元公認会計士で金融業界出身の岸田氏は、現行税制が「公平・中立・簡素」の三原則から逸脱していると厳しく指摘し、基礎控除の所得制限撤廃と累進課税制度の根本的見直しを提唱しました。 具体的な改革方向として、岸田氏は「あらゆる所得制限をなくし、基礎控除のカベも撤廃する必要があります」と明言しています。

岸田光広議員が税制改革論を展開、基礎控除所得制限の「二重調整」を痛烈批判

国民民主党の岸田光広衆議院議員(埼玉4区)が2024年12月20日、税制に対する包括的な見解を自身のSNSで発表し、注目を集めています。元公認会計士で金融業界出身の岸田氏は、現行税制が「公平・中立・簡素」の三原則から逸脱していると厳しく指摘し、基礎控除の所得制限撤廃と累進課税制度の根本的見直しを提唱しました。同党が推進する「178万円の壁」政策の理論的背景を示すとともに、政府の複雑な税制設計を「調整の二重化」として批判しています。

基礎控除所得制限を「不合理」と断罪


岸田氏は特に基礎控除の所得制限について痛烈な批判を展開しました。「基礎控除は『最低限の生活費には税をかけない』という趣旨の控除です。しかし所得制限を設けることで、ある線を超えた人は控除が減り、生活費に課税される形となります」と指摘し、制度の根本的な矛盾を突いています。

さらに岸田氏は「累進課税によってすでに担税力に応じた負担調整が行われているのに、さらに控除の制限を加えることは、調整の二重化であり、境目の人ほど不利になるという不合理を生みます」と論理的に分析しました。これは現在の政府税制が抱える構造的欠陥を会計専門家の視点で明確に示したものとして評価されています。

岸田氏は「103万円の壁」などの所得境界について「働く意欲を抑制する典型的な制度上の問題」と位置付け、「わずかに収入が増えるだけで、税や社会保険の負担が急増し、手取りが思ったほど増えないと感じる人が多く存在します」と実態を説明しています。

「基礎控除に所得制限かけるなんておかしすぎる」
「累進課税があるのになぜ二重に調整するのか」
「岸田議員の説明めっちゃわかりやすい」
「会計士の視点で税制を見直してほしい」
「働き控えをなくすのは急務だと思う」

アメリカ型税制をモデルに抜本改革提唱


岸田氏は現行制度の対案として、アメリカの税制を参考にした大胆な改革案を提示しています。「アメリカでは、基礎控除は原則一律で、所得制限が少なく、誰がどれだけ税を負担するかが直感的に分かります。さらに、低所得者支援は給付付き税額控除などで明示されており、『誰がどれだけ助けられるか』が透明です」と評価しました。

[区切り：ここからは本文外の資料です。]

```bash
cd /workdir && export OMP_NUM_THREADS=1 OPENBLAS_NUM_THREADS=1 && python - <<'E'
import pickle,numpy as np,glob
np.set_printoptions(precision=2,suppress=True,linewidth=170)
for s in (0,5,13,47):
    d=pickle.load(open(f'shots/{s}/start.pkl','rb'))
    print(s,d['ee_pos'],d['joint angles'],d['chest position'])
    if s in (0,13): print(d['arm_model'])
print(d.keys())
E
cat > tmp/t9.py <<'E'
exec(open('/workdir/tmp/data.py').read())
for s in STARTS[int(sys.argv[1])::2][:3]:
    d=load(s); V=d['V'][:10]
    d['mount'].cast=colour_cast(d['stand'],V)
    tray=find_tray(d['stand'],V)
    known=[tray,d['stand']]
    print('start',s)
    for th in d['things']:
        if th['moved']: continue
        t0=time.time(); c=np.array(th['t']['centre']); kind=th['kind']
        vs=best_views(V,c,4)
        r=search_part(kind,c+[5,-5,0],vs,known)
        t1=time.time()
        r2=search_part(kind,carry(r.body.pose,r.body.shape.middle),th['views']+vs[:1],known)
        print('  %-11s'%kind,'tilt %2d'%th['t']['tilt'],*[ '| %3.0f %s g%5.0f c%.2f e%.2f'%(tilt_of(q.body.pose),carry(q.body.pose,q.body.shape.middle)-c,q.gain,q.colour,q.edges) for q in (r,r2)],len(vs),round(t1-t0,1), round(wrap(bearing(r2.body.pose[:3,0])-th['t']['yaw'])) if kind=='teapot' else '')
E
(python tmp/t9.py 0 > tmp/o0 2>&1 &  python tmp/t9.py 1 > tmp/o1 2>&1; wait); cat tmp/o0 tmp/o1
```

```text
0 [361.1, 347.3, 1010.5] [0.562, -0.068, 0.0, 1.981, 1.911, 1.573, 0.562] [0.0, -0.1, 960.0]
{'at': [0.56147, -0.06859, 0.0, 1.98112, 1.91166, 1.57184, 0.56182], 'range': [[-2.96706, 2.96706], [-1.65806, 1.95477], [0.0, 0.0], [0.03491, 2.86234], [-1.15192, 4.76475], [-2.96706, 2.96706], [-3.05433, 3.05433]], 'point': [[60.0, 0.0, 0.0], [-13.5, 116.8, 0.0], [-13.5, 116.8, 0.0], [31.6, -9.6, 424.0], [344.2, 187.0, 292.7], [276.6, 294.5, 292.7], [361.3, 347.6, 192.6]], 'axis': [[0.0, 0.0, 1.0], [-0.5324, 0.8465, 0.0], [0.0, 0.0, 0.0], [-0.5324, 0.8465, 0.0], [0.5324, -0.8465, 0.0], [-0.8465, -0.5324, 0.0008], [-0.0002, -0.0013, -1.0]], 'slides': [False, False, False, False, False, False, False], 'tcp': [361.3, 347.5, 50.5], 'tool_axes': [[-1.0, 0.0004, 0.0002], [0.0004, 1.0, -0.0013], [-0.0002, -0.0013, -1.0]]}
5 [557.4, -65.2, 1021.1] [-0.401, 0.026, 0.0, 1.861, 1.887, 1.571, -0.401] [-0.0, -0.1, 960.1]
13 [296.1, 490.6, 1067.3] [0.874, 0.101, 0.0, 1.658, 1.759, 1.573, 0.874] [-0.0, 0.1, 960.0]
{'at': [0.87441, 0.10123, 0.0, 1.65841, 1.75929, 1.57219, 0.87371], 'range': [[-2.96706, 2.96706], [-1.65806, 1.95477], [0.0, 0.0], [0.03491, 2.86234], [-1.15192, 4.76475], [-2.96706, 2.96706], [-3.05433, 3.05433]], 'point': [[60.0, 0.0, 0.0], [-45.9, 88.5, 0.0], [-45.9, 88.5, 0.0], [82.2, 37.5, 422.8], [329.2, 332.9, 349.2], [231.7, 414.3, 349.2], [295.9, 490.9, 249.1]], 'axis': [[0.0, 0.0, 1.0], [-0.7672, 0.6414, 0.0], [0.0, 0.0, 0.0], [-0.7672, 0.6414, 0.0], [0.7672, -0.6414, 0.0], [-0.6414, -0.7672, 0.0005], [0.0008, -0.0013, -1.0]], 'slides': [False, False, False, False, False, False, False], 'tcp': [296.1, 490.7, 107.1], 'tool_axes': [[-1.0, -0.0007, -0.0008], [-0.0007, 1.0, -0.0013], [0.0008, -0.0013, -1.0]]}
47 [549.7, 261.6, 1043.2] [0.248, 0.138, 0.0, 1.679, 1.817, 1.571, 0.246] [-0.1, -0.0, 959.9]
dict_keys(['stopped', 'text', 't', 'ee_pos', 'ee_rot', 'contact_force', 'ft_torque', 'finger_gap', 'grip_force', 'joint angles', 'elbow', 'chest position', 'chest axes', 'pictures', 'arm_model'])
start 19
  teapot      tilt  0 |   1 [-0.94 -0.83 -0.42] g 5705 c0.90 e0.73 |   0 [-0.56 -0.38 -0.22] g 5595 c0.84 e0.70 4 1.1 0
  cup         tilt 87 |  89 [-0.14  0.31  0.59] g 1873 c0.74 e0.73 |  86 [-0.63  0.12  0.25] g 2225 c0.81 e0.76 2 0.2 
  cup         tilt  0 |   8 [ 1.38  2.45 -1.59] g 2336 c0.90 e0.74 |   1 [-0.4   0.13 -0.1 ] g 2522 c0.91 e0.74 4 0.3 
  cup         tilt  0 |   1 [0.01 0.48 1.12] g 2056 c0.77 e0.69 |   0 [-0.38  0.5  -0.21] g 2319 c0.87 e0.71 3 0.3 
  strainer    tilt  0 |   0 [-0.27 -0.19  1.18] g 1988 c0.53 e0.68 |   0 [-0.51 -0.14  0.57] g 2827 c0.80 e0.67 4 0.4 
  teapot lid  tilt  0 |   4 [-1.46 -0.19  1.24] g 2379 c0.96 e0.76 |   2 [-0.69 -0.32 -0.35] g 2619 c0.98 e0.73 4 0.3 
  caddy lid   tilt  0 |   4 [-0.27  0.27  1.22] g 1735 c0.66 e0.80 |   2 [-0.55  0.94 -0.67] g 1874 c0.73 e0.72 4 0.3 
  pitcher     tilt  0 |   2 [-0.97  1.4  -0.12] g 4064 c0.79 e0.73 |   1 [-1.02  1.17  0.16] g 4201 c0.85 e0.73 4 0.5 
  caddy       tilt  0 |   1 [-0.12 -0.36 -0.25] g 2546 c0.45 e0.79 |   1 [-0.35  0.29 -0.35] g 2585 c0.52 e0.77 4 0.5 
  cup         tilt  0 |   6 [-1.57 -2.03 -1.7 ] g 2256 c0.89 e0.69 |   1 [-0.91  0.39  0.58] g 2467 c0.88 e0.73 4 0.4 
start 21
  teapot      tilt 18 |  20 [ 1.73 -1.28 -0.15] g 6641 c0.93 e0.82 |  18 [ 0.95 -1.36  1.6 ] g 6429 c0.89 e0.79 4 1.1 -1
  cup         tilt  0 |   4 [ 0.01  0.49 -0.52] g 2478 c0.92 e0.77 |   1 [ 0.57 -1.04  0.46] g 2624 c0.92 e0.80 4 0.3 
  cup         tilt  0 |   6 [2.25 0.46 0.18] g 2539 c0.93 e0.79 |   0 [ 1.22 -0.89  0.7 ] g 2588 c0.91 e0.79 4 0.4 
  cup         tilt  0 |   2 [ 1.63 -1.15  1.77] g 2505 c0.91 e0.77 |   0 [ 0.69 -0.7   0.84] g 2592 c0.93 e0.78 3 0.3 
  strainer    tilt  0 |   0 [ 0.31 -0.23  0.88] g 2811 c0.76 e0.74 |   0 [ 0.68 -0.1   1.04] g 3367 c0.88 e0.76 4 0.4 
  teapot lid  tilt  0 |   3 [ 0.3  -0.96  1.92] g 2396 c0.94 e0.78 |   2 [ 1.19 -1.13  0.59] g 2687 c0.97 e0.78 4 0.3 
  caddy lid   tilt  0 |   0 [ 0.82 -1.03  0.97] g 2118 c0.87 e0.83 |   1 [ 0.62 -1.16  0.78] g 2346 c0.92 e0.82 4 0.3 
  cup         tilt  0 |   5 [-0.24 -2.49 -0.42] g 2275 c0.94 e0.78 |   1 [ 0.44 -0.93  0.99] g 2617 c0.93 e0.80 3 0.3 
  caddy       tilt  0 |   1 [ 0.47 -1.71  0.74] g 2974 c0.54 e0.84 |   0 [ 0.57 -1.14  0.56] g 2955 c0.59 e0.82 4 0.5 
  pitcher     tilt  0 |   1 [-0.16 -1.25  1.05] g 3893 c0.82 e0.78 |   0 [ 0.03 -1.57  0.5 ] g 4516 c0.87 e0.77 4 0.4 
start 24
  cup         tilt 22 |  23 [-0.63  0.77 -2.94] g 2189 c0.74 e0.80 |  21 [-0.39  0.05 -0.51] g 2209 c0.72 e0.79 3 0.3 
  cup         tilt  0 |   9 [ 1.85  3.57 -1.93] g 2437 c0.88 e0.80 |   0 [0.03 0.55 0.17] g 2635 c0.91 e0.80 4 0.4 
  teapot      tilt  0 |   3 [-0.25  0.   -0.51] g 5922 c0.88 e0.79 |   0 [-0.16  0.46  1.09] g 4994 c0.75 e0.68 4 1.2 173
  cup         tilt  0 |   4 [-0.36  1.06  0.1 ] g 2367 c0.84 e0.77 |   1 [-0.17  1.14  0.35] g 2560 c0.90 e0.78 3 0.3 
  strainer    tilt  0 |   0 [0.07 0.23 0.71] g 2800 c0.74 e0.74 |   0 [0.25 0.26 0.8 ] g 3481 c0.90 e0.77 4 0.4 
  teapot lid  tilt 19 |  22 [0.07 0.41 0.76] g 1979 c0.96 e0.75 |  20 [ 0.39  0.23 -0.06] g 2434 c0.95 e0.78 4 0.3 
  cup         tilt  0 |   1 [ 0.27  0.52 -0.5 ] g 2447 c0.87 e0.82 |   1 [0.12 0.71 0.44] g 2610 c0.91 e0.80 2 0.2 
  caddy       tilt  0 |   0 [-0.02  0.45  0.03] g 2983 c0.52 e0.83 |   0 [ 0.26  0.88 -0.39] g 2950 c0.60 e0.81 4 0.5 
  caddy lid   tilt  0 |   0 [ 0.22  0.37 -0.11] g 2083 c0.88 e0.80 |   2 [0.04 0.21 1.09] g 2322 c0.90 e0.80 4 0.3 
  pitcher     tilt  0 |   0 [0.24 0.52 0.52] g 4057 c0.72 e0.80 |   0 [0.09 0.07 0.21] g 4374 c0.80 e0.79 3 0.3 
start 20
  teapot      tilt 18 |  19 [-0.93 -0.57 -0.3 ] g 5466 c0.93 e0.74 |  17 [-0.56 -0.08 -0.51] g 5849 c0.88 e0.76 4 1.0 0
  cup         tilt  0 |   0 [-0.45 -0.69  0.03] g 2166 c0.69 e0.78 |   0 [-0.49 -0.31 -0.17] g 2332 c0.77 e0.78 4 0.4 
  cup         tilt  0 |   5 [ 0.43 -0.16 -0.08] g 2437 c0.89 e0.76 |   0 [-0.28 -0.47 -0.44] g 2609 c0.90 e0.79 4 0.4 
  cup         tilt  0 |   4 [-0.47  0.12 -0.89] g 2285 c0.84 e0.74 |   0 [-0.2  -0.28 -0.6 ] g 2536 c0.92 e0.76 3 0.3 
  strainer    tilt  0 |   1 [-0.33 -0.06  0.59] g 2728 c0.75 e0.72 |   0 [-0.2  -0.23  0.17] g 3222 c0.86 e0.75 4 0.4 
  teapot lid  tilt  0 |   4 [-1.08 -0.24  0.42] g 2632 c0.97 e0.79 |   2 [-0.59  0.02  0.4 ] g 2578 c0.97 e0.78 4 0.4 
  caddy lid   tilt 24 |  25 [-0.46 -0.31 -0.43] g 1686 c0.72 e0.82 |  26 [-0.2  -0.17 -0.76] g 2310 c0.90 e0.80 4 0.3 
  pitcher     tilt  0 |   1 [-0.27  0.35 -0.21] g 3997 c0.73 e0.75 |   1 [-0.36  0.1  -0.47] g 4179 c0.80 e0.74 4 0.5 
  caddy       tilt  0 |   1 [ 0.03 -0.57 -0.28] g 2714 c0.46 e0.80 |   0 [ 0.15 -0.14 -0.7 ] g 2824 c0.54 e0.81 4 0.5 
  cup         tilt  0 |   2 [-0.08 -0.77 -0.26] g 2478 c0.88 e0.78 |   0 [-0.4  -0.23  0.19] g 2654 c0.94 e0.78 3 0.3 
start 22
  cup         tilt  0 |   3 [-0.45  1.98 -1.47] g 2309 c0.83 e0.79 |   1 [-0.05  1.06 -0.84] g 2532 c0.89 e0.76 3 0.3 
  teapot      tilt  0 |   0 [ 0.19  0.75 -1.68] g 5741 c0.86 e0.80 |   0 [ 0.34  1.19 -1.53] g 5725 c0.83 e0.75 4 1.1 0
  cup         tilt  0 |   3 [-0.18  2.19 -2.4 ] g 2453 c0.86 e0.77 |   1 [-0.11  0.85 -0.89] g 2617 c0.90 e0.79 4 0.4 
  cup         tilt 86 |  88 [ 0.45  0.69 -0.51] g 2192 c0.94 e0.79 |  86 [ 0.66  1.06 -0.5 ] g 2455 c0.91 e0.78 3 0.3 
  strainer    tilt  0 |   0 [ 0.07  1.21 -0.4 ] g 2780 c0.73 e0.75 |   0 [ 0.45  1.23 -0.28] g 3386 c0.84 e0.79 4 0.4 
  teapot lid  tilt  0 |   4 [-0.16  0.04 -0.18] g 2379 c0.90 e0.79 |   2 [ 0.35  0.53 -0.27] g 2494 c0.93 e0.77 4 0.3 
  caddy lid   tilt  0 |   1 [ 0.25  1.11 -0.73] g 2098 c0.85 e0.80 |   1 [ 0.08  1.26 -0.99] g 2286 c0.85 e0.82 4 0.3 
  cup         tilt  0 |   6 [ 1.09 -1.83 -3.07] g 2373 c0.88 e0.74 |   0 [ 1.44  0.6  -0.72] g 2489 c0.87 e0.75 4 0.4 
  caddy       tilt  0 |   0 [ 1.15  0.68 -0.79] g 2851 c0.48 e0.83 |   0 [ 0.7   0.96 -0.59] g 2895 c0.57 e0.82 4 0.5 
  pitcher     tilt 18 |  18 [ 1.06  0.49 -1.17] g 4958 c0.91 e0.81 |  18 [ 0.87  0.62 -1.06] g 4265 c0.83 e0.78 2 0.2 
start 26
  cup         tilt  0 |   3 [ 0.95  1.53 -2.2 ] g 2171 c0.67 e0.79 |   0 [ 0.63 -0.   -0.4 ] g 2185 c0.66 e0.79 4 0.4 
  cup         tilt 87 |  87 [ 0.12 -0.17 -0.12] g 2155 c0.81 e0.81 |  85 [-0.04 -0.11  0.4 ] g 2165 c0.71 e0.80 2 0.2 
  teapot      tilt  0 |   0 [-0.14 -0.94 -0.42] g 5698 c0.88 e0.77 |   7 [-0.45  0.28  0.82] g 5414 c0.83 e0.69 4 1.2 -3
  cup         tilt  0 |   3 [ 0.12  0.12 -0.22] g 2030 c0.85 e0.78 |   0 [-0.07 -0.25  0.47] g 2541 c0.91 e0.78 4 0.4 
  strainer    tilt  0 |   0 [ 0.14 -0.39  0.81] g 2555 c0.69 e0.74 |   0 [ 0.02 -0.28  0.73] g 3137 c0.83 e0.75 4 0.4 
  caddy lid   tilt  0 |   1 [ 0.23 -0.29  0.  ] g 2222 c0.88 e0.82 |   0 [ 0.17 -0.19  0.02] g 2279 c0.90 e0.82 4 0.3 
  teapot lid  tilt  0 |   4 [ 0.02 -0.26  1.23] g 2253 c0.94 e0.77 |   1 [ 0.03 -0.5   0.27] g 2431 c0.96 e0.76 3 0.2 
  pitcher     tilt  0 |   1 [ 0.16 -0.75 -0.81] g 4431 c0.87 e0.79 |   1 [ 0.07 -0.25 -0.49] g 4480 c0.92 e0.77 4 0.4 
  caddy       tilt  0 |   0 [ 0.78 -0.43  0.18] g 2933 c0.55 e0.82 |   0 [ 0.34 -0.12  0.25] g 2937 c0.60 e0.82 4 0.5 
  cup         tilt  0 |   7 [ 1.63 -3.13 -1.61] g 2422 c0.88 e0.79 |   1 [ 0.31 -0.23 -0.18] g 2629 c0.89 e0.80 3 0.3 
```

具体的な改革方向として、岸田氏は「あらゆる所得制限をなくし、基礎控除のカベも撤廃する必要があります」と明言しています。これは国民民主党が掲げる「178万円の壁」政策をさらに発展させた抜本的な改革案といえます。

岸田氏は「累進課税によってすでに担税力に応じた負担調整は行われているため、所得制限は不要です」と断じ、「再分配が必要な場合は、給付や税額控除など、誰にでも分かりやすく見える形で行うべきです」と代替手段を示しています。

民間経験を政治に活かす異色の経歴


今回の税制論を展開した岸田光広氏は、1967年生まれの57歳で、早稲田大学社会科学部卒業後、アメリカのメリーランド大学大学院でMBAを取得した異色の経歴を持ちます。信金中央金庫でトレーダーとして証券業務に従事し、米ファイザーでは財務会計業務、アルパインでは財務責任者としてハンガリー駐在を経験しました。

米公認会計士(CPA)の資格を持つ岸田氏は、2024年10月の衆議院選挙で国民民主党から埼玉4区で初当選を果たしました。それまでは尼崎市議会議員を3期10年間務め、民間の金融・会計専門知識を地方政治に活かしてきた実績があります。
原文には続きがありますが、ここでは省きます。